Horrific video ‘shows Brazil prisoners playing football with decapitated heads’ after 57 inmates were massacred in bloody riots
STOMACH-churning video has emerged of a bloody prison battle in Brazil showing inmates 'playing football' with decapitated heads.
The bloodthirsty clip appears to show twisted prisoners playfully kicking the heads of their dead rivals across the roof of the devastated jail in Pará state.
Marauding prisoners could be seen with a body laying at their feetIt features half a dozen lags, at the Altamira Regional Recovery Center, using human body parts as balls during an apparent savage game of soccer.
The disgusting images were featured in a video obtained by the respected news organisation Reuters.
The sickening clip came to light after a rebellion at the prison - which sparked a bloody full-scale gang war which left dozens dead.
Sixteen of the 57 killed were decapitated in the bloody five-hour-long clash that ended around midday on Monday.
Many of those who perished were burned alive after being locked in their rooms by lags from rival organised crime groups who set prison wings on fire.
Today's video comes after the Sun Online told how bloodthirsty prisoners were also caught playing football with a severed head at another prison in Brazil in 2016.
The total number of victims killed in the latest prison riot is expected to rise, prison authorities say.
They confirm the riot was the result of a vicious fight between the Rio de Janeiro-based Comando Vermelho and a local criminal group known as Comando Classe.
A spokesman said: "Leaders of the (Comando Classe A) set fire to a cell belonging to one of the prison's pavilions, where members of the (Comando Vermelho) were located."
Fifteen prisoners were found dead at one wing alone, many were strangled or stabbed with sharpened toothbrushes.
State prisons chief Jarbas Vasconcelos said the fire had spread rapidly, with inmates held in old container units that had been adapted for the prison while another building is under construction.
The fire prevented police forces from entering the building for several hours, he told a news conference.
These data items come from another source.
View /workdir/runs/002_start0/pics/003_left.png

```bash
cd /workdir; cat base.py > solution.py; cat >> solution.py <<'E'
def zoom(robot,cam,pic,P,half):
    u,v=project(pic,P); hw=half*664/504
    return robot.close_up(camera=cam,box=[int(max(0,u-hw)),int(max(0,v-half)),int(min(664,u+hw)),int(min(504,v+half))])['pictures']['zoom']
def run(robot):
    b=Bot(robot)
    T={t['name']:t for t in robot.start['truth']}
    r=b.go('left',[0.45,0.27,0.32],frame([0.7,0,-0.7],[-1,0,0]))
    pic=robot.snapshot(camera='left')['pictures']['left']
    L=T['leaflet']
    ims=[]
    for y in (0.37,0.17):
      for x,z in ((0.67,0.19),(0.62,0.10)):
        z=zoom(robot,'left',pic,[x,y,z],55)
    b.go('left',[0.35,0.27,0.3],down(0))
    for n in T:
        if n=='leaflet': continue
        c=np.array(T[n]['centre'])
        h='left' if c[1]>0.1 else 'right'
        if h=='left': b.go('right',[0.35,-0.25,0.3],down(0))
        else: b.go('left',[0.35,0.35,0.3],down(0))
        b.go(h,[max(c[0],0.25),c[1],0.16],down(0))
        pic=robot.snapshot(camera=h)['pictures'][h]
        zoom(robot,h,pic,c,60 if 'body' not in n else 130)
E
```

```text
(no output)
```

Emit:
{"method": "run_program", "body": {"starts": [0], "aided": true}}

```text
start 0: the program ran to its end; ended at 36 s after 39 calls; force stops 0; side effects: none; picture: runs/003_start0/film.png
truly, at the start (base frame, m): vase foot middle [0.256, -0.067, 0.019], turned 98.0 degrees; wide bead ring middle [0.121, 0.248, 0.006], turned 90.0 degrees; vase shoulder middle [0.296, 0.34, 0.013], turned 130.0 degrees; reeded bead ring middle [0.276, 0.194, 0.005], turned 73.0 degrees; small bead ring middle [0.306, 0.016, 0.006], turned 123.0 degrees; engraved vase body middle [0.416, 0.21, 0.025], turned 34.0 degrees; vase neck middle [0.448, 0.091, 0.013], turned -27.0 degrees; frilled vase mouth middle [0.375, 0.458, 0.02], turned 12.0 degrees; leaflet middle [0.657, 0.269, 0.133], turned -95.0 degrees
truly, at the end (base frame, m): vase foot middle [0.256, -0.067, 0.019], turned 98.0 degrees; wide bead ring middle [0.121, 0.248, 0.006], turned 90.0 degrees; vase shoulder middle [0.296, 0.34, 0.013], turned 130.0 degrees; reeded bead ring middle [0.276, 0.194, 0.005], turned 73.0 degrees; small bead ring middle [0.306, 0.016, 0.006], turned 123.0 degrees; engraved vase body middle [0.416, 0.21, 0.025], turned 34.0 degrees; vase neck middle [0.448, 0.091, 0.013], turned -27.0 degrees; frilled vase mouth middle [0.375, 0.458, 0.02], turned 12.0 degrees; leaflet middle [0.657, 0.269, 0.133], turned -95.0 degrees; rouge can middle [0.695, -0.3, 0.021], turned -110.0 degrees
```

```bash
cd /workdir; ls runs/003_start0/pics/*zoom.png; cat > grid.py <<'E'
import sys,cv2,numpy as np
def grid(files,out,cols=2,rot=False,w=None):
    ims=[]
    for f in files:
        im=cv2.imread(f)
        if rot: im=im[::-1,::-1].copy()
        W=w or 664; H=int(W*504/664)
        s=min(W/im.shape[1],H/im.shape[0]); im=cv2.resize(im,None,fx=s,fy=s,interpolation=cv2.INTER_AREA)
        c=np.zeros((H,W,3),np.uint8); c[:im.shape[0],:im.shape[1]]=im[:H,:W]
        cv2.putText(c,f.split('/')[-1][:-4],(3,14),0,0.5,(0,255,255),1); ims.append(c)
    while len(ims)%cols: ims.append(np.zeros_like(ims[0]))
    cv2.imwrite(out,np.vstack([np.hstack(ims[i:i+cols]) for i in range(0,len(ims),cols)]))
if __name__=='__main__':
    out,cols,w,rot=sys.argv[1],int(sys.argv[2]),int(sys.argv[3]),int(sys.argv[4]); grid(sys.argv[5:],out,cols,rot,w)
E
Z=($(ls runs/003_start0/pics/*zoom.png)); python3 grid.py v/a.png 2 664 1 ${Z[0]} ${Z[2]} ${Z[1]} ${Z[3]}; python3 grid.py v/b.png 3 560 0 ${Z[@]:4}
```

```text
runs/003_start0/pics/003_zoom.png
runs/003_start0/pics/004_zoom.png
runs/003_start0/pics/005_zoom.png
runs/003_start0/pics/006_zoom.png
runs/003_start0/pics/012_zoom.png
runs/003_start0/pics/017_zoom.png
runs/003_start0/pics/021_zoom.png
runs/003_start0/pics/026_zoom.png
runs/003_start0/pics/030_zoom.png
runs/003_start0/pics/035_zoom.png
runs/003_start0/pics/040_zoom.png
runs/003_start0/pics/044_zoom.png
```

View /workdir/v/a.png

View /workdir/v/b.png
Two prison staff members were also held hostage, but eventually released.
Mr Vasconcelos said: "It was a targeted attack. The aim was to show that it was a settling of accounts between the two groups, not a protest or rebellion against the prison system."
Footage showed thick black smoke rising from the prison compound and people sitting on the roof of a building.
No members of the prison's staff were injured.
Brazil's prison are chronically overcrowded and gang violence, riots and breakout attempts are not uncommon.
The South American country has the third largest jail population in the world after the United States and China.
Inside Brazil's hellhole jails where killers are given the keys
Brazil is home to some of the world's most dangerous prisons - many of which are run by the inmates themselves.
The overcrowded hellholes are ruled by gangs and drug dealers and bloody murders are a daily occurrence.
Prisoners are even given the keys to their cells as the guards are just too terrified to step foot in the filthy corridors.
Those that hold the keys are called 'chaveiros' or keyholders and they are tasked with controlling the wings.
Normally it is the deadliest killers are who are given the keys as they are the only ones who can control the other inmates.
A Human Rights Watch report - The State Let Evil Take Over - told how dozens of lags are now packed into cramped cells.
The country's prisons hold more than 600,000 inmates but they were only built for half that.
One smaller rural prison, that houses 2,300 inmates, is guarded by just four officers.
Brazil has the world’s fourth largest prison population, 28 per cent of whom were convicted on drug-related charges.
And drugs are the biggest problem in Brazil's jails - fuelling the bloody riots and murders that plague the system.
In the first three weeks of 2018, more than 140 prisoners were killed and since then hundreds more have perished.
The prison has a capacity of 208 but is reported to be overcrowded with 372 inmates.
Superintendent Jarbas Vasconcelos said he is launching an investigation into how prison intelligence and surveillance systems failed to anticipate the deadly rampage.
He said: "The unit is old and it houses two criminal factions (Red Command and the Class A Command).
"We had no reports from our intelligence of the possibility of an attack of this magnitude.
“We have 52 dead, including 16 beheaded. It is still very hot inside the prison, and we are working to remove bodies.”
As Brazil's incarcerated population has surged eight-fold in three decades to about 750,000 inmates, the worlds third-highest tally, its prison gangs have come to wield vast power that reaches far beyond prison walls.
Brazil's far-right President Jair Bolsonaro has said he wants to impose tighter controls in the country's prisons, as well as building many more of them.
Bolsonaro's ability to curtail violence, however, may be limited as most prisons are controlled at the state level.
In January 2017, nearly 150 prisoners died during three weeks of violence in several Brazilian prisons as local gangs backed by Brazil's two largest drug factions attacked one another.
Gruesome deaths are not uncommon. In May, at least 15 inmates were found dead, choked to death or stabbed with toothbrushes in the city of Manaus.